As of June 29, 2013, the Partnership had standby letters of credit issued under the Revolving Credit Facility of the Amended Credit Agreement in the aggregate amount of $49,242 which expire periodically through April 15, 2014. Therefore, as of June 29, 2013, the Partnership had available borrowing capacity of $250,758 under the Revolving Credit Facility.

 

The Amended Credit Agreement and the Senior Notes both contain various restrictive and affirmative covenants applicable to the Operating Partnership and the Partnership, respectively, including (i) restrictions on the incurrence of additional indebtedness, and (ii) restrictions on certain liens, investments, guarantees, loans, advances, payments, mergers, consolidations, distributions, sales of assets and other transactions.
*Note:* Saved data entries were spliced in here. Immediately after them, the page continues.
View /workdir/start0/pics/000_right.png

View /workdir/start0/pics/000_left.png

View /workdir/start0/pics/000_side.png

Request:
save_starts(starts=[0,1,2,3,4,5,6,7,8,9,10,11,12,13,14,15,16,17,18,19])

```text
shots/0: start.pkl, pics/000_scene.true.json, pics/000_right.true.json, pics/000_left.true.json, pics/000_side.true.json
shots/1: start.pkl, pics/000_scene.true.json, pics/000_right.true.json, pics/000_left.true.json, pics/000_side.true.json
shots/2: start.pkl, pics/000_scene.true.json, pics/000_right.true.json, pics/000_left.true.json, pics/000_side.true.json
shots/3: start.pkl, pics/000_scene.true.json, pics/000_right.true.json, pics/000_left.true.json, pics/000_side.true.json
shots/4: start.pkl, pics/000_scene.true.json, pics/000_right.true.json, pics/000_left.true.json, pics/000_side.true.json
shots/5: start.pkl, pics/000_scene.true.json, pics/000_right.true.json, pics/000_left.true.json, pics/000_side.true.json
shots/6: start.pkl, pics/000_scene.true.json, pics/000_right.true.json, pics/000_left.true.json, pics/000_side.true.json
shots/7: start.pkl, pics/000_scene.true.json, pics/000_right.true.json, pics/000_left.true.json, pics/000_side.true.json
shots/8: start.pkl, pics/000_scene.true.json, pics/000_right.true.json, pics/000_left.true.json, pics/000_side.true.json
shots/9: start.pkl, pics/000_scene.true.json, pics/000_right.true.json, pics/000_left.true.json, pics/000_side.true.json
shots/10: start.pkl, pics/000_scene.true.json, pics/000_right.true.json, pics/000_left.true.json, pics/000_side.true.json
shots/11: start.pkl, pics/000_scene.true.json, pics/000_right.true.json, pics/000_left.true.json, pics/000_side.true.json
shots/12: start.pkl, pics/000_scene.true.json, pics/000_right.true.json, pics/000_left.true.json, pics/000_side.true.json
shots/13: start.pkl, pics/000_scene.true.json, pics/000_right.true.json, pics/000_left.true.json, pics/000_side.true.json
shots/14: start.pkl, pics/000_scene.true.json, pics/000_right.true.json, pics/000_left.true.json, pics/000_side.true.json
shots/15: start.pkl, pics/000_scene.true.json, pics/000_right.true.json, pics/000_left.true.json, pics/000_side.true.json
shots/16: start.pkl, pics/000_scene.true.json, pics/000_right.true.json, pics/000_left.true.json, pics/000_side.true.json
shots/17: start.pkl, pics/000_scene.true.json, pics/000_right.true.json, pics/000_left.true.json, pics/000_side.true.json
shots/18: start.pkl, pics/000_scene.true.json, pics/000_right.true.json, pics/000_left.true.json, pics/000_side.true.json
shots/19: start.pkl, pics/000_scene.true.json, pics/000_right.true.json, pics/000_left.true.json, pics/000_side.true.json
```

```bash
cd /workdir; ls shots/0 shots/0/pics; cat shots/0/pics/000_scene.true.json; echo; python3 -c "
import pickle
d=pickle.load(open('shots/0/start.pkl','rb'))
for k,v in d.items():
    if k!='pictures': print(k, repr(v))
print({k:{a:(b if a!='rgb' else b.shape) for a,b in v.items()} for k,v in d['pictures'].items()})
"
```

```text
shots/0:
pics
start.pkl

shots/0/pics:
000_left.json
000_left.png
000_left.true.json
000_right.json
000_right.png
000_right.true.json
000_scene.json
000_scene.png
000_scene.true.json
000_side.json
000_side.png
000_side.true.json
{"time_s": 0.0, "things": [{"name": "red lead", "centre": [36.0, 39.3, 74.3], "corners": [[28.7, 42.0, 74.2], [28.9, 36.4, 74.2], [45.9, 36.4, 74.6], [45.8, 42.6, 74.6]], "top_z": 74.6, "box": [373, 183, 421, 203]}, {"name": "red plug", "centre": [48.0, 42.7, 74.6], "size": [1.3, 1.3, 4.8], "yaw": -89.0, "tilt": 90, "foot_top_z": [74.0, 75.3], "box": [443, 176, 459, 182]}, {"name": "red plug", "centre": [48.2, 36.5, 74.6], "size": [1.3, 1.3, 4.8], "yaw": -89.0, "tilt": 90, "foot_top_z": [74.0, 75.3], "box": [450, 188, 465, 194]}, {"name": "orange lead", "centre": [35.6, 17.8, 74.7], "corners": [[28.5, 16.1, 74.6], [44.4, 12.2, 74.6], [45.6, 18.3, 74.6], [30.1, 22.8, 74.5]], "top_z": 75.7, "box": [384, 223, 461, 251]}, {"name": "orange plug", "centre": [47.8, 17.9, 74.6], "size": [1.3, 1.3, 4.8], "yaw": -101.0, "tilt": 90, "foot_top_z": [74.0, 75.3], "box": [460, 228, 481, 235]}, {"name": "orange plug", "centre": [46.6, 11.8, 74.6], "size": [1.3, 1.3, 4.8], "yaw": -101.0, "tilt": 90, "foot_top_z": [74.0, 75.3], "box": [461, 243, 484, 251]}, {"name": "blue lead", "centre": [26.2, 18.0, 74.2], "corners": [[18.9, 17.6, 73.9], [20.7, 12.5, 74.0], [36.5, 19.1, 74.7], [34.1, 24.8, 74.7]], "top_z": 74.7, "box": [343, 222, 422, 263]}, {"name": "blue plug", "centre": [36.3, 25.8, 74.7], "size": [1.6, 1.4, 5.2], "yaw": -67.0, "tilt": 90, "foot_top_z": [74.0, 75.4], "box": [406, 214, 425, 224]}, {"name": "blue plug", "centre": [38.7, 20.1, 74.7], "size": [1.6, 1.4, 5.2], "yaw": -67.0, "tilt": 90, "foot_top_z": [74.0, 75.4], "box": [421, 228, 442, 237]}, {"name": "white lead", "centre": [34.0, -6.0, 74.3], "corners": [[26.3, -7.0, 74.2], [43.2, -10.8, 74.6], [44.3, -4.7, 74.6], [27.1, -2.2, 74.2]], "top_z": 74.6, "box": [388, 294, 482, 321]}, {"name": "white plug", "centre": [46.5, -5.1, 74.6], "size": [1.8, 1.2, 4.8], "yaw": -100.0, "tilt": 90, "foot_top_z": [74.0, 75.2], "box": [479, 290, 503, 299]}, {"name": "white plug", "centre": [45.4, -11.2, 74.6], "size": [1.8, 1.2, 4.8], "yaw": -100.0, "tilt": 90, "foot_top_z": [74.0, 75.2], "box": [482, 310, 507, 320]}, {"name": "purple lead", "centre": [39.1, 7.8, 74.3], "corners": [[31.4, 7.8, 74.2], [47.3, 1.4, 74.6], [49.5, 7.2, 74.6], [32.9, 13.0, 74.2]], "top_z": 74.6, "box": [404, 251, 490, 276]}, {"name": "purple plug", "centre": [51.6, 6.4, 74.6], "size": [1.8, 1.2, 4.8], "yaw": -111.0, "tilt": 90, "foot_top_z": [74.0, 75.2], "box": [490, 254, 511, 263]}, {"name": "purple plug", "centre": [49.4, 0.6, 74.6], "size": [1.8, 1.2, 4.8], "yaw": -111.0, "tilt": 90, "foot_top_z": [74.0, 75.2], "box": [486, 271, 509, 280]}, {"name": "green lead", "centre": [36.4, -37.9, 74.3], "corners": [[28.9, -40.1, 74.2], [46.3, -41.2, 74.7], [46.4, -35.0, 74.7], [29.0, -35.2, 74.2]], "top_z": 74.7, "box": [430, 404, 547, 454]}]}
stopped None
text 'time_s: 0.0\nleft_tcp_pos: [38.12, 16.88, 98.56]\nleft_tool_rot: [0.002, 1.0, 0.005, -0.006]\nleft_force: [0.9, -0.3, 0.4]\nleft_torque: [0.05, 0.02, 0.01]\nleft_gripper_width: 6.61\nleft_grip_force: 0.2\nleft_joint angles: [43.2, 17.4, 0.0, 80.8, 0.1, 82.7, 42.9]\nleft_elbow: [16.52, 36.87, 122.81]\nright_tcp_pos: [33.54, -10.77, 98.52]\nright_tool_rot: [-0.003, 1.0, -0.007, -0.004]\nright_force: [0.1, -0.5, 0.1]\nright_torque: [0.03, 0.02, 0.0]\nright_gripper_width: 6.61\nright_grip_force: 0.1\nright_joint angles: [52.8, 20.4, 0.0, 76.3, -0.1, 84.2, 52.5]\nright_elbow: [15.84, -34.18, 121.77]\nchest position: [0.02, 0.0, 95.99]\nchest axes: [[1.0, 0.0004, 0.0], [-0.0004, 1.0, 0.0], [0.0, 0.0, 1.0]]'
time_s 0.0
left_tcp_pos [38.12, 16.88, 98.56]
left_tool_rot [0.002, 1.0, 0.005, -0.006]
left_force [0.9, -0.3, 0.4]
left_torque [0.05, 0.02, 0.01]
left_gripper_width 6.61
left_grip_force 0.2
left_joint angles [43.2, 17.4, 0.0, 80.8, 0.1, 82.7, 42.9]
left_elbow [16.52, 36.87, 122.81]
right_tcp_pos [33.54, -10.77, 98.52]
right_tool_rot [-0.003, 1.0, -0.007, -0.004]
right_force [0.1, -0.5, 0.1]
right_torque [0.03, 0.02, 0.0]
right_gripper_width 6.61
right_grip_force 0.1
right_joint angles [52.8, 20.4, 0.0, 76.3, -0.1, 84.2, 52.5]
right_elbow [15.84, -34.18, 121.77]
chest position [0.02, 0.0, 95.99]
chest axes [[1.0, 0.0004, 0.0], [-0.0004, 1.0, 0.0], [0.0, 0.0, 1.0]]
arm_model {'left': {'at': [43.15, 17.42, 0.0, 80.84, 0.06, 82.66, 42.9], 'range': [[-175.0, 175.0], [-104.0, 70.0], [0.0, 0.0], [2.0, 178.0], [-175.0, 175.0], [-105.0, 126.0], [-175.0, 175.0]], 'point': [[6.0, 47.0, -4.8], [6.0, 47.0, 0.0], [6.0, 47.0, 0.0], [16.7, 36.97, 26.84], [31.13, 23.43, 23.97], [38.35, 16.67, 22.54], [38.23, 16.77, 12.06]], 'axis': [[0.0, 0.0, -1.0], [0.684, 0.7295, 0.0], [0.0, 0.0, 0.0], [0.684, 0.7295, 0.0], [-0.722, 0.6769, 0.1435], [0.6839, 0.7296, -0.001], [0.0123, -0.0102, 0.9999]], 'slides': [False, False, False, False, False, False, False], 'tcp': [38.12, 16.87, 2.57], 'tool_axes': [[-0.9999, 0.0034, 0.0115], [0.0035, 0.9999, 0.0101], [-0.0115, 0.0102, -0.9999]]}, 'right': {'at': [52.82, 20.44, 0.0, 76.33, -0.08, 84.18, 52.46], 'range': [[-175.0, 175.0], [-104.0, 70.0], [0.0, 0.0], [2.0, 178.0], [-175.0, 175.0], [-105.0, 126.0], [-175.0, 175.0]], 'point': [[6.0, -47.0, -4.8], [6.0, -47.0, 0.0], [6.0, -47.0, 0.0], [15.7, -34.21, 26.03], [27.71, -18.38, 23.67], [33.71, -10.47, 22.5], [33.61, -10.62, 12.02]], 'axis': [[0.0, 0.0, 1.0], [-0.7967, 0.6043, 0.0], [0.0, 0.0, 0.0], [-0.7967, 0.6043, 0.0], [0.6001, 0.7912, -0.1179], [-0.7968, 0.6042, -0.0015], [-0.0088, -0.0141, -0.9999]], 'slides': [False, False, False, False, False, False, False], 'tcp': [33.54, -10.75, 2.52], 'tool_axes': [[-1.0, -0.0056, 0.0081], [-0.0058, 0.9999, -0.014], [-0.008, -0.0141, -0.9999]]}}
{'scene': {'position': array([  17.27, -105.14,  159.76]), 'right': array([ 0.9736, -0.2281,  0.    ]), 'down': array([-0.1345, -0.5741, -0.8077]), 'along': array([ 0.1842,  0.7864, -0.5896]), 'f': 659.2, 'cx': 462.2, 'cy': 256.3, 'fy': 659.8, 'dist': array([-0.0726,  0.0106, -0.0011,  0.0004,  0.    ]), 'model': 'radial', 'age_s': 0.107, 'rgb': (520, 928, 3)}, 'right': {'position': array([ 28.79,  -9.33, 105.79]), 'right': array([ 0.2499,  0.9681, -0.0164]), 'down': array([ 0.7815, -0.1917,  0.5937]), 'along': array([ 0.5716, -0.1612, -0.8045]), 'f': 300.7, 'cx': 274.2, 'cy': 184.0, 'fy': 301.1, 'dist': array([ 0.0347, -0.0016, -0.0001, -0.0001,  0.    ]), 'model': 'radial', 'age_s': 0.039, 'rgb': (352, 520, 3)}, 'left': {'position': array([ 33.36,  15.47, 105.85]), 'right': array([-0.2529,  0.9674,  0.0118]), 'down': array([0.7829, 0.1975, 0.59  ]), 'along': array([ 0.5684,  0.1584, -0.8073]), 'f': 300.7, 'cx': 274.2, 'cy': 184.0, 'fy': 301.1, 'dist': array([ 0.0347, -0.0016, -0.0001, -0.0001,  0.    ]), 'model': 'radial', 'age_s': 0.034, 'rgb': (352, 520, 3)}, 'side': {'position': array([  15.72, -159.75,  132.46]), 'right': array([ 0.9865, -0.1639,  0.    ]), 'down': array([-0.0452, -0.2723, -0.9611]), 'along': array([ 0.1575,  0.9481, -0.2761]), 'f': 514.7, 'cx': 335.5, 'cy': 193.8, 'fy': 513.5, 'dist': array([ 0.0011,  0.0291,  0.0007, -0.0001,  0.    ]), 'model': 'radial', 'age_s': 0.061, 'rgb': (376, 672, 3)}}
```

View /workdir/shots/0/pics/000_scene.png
Under the Amended Credit Agreement and the indentures governing the Senior Notes, the Operating Partnership and the Partnership are generally permitted to make cash distributions equal to available cash, as defined, as of the end of the immediately preceding quarter, if no event of default exists or would exist upon making such distributions, and with respect to the indentures governing the Senior Notes, the Partnership’s consolidated fixed charge coverage ratio, as defined, is greater than 1.75 to 1. The Partnership and the Operating Partnership were in compliance with all covenants and terms of the Senior Notes and the Amended Credit Agreement as of June 29, 2013.

The aggregate amounts of long-term debt maturities subsequent to June 29, 2013 are as follows: fiscal 2013 through fiscal 2016: $-0-; fiscal 2017: $100,000; and thereafter: $1,250,000.